Aku ingin Faza menahanku untuk tinggal lebih lama, tapi itu tak dia lakukan. Kami berbincang sebentar di halaman. Wajahnya berbinar. Aku suka sekali melihatnya, tak bosan memandanginya, sampai dia tersipu karena tahu pandanganku. Sebenarnya dia memintaku masuk, tapi dengan halus aku menolaknya. Awalnya kalau dia mengijinkan aku berkunjung, aku akan pulang naik bis, Parman biar pulang sendiri. Tapi kalau Parman hanya menunggu di mobil, nggak mungkin kan aku menyiksa dia dengan menungguku terlalu lama?
“Ok…, makasih bunganya ya Kak…mama pasti senang.” katanya bersungguh-sungguh.
“Bunga itu buat Faza…”
“Aku nggak bisa ngrawat, daripada akhirnya mati? Sayang kan? Biar buat mama aja ya…?” begitulah cara dia menolak pemberianku. Faza memang sedikit angkuh, dia tidak mudah menerima pemberian, tapi dia tak segan buat memberi. Tak apa, toh dia masih tetap bisa memandang bunga pemberianku. Bisa menikmati, tentu di tangan ibunya, anggrek itu akan lebih terawat.

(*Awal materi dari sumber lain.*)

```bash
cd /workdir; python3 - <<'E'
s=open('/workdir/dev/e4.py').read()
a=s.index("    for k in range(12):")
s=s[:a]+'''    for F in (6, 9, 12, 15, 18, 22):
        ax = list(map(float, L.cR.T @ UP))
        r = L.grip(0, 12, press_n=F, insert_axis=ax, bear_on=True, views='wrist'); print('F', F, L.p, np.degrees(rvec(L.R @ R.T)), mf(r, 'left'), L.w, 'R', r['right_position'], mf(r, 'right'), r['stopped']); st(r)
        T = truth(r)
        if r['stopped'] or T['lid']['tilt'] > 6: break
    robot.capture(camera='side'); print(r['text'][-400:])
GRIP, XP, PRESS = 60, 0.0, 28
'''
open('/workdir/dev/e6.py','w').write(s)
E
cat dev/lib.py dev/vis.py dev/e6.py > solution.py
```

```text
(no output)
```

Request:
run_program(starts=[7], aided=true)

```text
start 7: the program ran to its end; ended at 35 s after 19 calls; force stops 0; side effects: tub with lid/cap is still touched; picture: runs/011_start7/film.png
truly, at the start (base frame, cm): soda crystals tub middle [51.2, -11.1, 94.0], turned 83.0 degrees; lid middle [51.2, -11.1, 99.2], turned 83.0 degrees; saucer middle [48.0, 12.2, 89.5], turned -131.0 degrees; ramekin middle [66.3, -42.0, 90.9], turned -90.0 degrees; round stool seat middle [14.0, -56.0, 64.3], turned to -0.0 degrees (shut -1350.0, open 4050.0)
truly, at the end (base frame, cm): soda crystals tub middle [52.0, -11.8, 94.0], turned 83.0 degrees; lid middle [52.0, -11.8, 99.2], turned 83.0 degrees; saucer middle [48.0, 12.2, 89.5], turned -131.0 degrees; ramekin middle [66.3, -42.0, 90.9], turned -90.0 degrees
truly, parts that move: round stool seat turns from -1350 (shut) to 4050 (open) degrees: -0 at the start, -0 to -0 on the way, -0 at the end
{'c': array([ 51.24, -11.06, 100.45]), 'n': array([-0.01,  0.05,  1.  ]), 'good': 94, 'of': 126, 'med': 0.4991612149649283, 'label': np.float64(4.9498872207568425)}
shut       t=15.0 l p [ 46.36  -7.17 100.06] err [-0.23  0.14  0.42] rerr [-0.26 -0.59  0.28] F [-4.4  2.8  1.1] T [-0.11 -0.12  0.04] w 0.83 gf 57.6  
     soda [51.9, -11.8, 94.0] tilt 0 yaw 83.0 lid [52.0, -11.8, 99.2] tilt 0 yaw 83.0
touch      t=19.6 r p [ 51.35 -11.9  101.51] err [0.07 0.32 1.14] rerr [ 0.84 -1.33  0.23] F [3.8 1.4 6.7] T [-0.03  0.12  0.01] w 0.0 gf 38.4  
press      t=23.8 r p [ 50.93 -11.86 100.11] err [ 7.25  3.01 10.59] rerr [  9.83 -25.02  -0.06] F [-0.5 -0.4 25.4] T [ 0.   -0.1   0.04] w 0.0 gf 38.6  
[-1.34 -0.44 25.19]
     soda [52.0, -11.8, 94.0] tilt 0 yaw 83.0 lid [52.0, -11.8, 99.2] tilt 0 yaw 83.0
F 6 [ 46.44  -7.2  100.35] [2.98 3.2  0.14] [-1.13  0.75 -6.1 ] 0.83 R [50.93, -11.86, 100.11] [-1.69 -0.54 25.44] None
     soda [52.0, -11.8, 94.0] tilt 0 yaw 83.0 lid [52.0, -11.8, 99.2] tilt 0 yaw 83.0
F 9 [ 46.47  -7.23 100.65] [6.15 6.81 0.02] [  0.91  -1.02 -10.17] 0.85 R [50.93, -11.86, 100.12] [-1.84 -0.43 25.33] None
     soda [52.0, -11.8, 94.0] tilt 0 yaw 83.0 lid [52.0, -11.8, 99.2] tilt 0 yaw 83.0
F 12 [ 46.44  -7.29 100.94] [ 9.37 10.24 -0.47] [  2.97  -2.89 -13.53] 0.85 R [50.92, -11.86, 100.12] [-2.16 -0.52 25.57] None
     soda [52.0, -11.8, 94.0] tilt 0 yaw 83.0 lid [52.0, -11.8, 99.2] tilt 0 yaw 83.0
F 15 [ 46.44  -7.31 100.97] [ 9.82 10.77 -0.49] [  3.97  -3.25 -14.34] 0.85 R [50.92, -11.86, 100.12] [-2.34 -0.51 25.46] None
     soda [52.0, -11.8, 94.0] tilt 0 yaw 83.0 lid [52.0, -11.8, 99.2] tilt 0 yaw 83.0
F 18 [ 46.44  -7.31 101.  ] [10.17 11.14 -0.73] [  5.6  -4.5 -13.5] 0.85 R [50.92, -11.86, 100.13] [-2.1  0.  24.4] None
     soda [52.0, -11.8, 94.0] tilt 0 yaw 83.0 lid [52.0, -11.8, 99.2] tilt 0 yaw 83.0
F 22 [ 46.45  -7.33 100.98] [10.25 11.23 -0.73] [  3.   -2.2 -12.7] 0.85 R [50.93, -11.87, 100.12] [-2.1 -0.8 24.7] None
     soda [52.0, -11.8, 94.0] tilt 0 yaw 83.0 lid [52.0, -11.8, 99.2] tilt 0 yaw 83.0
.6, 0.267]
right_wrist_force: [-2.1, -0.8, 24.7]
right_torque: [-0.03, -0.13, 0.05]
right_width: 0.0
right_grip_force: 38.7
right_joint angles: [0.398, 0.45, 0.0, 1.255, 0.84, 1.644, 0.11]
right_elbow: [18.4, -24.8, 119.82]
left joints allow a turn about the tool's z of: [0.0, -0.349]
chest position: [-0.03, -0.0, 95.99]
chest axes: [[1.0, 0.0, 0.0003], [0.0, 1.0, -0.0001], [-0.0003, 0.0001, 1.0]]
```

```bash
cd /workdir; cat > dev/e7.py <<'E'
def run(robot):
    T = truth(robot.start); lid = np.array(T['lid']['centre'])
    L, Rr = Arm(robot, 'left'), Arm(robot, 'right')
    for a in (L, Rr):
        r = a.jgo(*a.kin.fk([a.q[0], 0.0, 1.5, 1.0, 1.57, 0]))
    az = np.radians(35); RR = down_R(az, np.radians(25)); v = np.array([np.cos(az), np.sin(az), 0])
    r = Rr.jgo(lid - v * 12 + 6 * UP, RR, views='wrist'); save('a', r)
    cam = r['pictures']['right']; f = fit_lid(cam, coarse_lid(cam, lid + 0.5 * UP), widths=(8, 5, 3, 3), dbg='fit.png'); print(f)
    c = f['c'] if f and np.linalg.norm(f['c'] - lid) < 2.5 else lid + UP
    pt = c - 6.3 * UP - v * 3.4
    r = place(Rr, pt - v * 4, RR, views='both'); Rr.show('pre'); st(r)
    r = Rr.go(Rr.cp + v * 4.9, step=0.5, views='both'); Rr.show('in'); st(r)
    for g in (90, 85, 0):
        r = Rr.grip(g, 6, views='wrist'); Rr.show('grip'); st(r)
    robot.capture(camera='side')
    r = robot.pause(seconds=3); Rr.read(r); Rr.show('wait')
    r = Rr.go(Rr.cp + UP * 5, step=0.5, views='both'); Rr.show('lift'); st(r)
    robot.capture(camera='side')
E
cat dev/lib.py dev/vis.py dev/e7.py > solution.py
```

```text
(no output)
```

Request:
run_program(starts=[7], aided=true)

Tak terlalu lama aku singgah, aku mohon diri. Faza melepasku dengan senyum manisnya. Kembali kutekankan pertanyaanku tadi.
“Lain kali masih boleh mampir kan?”
“Boleh, asal tidak tiap hari….bikin bosan!” sahutnya sambil tertawa. Tawa yang renyah, tawa yang selalu menggodaku, menggoda perasaan dan mimpiku.